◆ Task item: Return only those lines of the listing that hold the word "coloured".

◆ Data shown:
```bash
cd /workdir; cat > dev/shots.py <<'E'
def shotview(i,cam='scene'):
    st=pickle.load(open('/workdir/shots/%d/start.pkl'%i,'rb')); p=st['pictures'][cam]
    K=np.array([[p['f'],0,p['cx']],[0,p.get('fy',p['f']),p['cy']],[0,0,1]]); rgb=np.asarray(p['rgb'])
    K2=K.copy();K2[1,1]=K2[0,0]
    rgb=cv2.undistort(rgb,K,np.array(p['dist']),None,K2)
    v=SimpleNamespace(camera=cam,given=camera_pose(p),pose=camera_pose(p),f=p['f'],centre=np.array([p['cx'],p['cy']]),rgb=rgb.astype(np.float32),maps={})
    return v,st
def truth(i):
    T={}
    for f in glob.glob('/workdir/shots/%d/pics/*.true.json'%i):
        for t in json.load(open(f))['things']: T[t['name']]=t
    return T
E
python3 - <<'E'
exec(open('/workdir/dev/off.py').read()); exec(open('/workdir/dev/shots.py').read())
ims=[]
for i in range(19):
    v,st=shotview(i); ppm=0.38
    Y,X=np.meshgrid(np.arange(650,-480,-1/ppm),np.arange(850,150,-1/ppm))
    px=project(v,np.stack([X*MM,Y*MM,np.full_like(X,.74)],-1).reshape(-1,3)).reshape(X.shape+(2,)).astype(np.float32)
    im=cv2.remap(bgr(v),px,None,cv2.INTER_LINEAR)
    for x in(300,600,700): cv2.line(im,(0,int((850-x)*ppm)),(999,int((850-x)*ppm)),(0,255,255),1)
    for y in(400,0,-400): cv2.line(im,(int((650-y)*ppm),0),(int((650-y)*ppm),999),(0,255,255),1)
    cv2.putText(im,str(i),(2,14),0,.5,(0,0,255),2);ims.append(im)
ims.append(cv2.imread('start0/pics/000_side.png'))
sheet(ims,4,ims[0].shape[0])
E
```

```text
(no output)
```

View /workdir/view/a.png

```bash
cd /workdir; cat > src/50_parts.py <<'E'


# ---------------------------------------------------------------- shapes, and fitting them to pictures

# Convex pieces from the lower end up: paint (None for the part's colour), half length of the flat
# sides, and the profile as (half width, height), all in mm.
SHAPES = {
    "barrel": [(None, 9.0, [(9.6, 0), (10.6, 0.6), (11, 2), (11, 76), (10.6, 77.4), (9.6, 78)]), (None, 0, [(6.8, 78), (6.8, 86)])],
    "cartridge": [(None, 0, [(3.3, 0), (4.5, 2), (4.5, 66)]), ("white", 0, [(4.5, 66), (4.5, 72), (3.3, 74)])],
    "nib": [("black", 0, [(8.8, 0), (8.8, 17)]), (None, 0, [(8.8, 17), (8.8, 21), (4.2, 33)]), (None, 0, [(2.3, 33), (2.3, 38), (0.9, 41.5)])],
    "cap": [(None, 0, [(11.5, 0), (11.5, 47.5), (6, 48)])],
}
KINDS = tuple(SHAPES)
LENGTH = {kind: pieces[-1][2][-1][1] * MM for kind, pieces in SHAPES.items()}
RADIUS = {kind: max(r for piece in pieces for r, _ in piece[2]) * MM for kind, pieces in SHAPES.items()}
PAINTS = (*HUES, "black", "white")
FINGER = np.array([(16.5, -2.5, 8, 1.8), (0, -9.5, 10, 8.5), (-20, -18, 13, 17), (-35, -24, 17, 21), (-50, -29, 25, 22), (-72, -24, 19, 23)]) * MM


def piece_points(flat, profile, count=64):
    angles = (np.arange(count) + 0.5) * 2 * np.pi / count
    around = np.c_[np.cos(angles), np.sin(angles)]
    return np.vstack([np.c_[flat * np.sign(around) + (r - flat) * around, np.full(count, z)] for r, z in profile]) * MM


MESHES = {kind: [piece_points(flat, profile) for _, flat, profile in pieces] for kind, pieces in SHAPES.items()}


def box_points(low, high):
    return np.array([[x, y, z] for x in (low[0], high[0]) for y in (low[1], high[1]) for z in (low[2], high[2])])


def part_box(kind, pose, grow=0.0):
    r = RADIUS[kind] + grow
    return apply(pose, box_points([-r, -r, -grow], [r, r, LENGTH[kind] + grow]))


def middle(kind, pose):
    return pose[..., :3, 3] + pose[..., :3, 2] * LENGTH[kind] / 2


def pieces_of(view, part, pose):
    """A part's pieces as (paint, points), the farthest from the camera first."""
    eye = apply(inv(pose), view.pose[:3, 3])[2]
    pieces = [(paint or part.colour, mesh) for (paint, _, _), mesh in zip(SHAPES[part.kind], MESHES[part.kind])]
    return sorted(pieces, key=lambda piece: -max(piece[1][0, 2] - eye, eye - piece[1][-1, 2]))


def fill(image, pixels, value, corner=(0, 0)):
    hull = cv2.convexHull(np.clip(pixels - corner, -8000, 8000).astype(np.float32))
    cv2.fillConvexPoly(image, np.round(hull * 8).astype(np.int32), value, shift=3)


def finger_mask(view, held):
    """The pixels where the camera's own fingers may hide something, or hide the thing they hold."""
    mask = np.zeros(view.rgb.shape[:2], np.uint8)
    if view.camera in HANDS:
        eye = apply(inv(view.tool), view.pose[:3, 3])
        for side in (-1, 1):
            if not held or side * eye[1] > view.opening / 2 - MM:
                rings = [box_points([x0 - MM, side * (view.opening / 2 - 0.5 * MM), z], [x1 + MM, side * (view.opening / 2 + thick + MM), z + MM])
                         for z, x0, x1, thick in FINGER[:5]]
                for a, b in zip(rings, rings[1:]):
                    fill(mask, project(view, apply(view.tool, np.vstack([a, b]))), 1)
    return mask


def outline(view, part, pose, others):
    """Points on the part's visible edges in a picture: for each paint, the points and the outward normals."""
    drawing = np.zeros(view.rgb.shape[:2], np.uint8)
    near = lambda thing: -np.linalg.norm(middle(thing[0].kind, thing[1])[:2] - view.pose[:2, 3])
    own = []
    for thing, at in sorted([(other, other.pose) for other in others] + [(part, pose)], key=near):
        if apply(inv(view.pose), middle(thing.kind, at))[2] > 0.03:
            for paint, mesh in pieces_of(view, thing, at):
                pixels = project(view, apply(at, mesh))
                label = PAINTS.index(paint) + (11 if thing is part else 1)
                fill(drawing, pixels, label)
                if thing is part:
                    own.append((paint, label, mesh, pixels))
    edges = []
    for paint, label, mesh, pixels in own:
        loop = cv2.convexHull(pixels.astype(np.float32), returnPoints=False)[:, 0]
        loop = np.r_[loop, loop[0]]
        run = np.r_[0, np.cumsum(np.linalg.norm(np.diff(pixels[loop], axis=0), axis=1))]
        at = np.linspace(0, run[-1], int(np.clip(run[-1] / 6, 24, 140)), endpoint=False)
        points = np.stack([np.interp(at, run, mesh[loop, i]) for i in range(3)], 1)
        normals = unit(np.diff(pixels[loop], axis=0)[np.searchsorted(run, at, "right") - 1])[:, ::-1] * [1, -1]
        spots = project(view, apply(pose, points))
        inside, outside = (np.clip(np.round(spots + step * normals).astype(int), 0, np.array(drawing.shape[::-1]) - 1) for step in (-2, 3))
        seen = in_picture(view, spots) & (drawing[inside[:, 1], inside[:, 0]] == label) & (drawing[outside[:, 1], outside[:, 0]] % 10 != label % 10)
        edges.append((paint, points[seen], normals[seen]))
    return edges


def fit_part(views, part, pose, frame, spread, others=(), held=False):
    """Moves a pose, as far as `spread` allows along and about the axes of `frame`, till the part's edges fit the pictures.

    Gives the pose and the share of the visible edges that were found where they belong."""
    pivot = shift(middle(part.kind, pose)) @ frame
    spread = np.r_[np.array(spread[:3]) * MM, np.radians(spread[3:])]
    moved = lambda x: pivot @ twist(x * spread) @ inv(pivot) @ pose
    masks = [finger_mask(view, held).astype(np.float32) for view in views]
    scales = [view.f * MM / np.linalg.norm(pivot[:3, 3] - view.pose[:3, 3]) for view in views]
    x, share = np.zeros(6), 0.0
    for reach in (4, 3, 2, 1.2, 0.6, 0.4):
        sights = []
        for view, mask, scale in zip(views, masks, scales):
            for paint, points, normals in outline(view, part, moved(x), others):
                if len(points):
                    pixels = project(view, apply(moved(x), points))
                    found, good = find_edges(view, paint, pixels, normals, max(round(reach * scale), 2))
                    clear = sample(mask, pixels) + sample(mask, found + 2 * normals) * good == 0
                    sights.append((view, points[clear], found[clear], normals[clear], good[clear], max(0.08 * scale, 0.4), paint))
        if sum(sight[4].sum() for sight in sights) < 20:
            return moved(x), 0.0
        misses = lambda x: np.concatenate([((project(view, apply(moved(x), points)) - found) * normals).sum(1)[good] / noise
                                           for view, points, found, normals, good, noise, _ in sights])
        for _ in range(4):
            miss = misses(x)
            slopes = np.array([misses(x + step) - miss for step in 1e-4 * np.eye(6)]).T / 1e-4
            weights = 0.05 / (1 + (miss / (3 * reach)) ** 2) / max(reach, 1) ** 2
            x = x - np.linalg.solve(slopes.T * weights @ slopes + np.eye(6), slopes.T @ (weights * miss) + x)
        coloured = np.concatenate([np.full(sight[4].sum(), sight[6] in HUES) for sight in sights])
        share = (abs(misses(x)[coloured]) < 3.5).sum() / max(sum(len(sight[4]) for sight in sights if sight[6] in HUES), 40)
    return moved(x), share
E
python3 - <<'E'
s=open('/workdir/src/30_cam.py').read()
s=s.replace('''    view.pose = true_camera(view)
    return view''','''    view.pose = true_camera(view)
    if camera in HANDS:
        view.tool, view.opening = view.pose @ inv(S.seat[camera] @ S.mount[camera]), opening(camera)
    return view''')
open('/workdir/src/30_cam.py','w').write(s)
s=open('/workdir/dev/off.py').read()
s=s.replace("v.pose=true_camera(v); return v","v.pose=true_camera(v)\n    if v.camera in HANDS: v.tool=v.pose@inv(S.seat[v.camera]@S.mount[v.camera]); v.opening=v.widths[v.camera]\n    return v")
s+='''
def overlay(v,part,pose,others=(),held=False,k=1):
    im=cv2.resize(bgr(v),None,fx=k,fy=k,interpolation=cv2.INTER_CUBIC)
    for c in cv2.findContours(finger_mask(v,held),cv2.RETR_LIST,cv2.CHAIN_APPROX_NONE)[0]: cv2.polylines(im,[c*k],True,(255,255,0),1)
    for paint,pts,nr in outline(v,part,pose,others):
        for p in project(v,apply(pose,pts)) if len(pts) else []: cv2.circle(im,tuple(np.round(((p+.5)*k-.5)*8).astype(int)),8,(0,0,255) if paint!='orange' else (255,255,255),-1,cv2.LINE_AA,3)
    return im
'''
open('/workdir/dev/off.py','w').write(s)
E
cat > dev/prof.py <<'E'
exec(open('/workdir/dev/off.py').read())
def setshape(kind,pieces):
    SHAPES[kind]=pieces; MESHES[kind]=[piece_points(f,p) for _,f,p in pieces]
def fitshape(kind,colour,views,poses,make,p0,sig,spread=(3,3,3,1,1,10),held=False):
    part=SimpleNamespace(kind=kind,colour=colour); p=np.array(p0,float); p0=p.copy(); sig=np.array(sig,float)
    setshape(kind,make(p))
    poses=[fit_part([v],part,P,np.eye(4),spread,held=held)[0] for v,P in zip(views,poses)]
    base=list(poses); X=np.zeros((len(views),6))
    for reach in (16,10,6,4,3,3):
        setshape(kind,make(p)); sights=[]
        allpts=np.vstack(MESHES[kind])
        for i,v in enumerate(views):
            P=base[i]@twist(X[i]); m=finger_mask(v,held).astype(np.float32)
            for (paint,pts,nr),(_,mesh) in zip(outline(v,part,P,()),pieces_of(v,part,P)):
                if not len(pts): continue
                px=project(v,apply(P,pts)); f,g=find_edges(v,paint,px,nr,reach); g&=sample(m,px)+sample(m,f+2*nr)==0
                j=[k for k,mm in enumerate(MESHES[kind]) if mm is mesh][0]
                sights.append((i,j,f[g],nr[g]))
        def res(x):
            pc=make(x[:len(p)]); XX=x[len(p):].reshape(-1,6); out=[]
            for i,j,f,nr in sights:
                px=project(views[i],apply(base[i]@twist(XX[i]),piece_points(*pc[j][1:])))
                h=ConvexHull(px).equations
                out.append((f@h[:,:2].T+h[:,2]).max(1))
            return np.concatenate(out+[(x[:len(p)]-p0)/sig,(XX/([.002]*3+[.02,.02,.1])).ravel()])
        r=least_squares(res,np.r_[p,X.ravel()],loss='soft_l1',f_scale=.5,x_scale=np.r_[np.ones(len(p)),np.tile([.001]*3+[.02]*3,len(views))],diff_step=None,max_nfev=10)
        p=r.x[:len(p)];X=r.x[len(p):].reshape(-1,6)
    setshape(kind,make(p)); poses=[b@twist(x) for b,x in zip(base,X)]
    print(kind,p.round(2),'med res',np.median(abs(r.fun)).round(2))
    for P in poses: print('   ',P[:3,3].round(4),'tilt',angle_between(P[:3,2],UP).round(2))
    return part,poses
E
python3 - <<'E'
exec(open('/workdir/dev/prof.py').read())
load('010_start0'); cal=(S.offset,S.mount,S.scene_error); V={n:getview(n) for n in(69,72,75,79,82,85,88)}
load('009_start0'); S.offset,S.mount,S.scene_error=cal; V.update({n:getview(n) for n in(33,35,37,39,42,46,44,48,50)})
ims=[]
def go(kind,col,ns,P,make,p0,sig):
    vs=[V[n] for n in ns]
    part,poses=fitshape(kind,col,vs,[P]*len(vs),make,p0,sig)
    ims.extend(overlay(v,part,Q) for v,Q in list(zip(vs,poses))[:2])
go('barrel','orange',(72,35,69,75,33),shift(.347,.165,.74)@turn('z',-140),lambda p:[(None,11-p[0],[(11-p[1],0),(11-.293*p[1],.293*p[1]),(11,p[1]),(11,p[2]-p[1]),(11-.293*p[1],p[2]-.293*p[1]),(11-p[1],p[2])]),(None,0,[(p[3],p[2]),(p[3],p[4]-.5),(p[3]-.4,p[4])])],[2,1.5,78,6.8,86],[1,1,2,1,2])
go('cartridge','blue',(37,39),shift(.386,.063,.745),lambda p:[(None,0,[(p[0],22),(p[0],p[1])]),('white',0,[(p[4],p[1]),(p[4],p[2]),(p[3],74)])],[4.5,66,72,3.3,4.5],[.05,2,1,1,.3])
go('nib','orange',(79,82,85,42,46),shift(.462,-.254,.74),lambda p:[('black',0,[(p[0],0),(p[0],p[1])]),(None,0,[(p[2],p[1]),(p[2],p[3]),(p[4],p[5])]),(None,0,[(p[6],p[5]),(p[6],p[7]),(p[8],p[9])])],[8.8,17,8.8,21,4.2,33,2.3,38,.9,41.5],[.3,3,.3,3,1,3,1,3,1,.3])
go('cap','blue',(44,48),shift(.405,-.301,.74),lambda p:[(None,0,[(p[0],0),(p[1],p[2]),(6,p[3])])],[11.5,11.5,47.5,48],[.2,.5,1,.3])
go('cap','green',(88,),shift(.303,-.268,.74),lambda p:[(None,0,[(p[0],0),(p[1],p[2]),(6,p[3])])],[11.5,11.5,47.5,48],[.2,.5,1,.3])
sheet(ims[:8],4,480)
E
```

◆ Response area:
        coloured = np.concatenate([np.full(sight[4].sum(), sight[6] in HUES) for sight in sights])
        share = (abs(misses(x)[coloured]) < 3.5).sum() / max(sum(len(sight[4]) for sight in sights if sight[6] in HUES), 40)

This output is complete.